Клаас хлопотал, переворачивая колбасу и расспрашивая:

— А сына моего Уленшпигеля ты нигде не встречал?

— Нет, — отвечал тот.

— А что ты знаешь о брате моём Иосте?

И Клаас поставил на стол яичницу с жирной ветчиной, жареную колбасу, сыр, большие рюмки и красное лувенское вино, сверкавшее в бутылке.

И он услышал в ответ:

— Твоего брата четвертовали в Зиппенакене под Аахеном [99] за то, что он, как еретик, воевал с императором.

Клаас почти потерял сознание. Дрожа всем телом от гнева, он повторял только:

— О, проклятые палачи! Ах, Иост, бедный мой брат!

Но тот сурово заявил:

— Наши радости и горести не от мира сего, — и принялся за еду. Затем он продолжал:

— Я был у твоего брата в темнице, куда пробрался, выдав себя за мужика из Нисвейлера, его родича. Я пришёл сюда потому, что он повелел мне: «Если ты не умрёшь, подобно мне, за правую веру, пойди к брату моему Клаасу; прикажи ему жить в мире господнем, отдаться делам благотворения, втайне учить сына вере христовой. Деньги, полученные им от меня, отобраны у бедного, невежественного народа; пусть употребит их на то, чтобы взрастить Тиля в познании господа и слова его».

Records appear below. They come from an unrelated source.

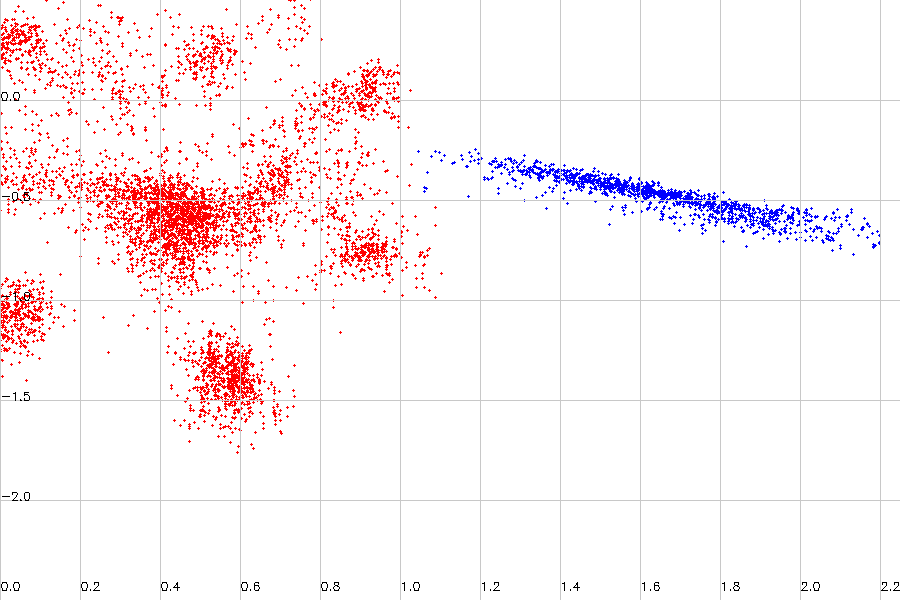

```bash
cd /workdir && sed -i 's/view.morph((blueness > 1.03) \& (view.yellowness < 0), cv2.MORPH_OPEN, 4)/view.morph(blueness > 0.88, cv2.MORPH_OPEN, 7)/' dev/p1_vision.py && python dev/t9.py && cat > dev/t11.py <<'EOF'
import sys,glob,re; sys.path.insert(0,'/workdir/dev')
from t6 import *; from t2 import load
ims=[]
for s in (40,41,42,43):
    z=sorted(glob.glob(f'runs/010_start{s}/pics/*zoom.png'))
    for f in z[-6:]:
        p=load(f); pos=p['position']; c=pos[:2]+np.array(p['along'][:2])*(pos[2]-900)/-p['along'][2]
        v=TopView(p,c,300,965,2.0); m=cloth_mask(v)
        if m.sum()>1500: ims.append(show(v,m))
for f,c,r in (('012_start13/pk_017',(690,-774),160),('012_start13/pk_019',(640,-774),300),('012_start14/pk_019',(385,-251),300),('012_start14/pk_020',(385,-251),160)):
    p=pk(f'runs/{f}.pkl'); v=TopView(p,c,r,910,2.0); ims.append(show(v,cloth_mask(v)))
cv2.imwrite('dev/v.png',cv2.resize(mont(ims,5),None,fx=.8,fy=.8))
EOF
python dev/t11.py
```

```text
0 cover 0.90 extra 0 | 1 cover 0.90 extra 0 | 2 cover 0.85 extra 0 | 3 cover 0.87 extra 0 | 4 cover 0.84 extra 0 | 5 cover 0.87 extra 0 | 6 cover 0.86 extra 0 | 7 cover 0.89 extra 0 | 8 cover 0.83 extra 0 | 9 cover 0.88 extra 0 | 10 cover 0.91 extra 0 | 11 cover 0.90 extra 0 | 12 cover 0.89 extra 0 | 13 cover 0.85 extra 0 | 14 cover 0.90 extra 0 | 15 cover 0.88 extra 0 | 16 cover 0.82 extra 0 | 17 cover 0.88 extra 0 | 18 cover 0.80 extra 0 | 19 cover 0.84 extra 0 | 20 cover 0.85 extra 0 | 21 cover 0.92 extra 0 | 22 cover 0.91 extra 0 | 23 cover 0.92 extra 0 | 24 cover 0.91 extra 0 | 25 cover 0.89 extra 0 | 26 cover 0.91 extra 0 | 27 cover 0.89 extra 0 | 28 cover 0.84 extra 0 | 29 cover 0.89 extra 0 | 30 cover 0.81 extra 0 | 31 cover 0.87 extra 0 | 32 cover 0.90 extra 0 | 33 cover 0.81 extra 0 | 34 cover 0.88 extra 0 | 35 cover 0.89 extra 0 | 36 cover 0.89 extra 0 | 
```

При этих словах посланец облобызал Клааса. А Клаас со стоном повторял:

— Умер на колесе! Бедный мой брат!

И он не мог прийти в себя от душевной боли. Однако видя, что гость хочет пить, он налил ему вина. Но сам он ел и пил без удовольствия.

Сооткин и Неле пробыли в Брюгге целую неделю. Всё это время посланный Иоста прожил у Клааса.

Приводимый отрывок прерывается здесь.